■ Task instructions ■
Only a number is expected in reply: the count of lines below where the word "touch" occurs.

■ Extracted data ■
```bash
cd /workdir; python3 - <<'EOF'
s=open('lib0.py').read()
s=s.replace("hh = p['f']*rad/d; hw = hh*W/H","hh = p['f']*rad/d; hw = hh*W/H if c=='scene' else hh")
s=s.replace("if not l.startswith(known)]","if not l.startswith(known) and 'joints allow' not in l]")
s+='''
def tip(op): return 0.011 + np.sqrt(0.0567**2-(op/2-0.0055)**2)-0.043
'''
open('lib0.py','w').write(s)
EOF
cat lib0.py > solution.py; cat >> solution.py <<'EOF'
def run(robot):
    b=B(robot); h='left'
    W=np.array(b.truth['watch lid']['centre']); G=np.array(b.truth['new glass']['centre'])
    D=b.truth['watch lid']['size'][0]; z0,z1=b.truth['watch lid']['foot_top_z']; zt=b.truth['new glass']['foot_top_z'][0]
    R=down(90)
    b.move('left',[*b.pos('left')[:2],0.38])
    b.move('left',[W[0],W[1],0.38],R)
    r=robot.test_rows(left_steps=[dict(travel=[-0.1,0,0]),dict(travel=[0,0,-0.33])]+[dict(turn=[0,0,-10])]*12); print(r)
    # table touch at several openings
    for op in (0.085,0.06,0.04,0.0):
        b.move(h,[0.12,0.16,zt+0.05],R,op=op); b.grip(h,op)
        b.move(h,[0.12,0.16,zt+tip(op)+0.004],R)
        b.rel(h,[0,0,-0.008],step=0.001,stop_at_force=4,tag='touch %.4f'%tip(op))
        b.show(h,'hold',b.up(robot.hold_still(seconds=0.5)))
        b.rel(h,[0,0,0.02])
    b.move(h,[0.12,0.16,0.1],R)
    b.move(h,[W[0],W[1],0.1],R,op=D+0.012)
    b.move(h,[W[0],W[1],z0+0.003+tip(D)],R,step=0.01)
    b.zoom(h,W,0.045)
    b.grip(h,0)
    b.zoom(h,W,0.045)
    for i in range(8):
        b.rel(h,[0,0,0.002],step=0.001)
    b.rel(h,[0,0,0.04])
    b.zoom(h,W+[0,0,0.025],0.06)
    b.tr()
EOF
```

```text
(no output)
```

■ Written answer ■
2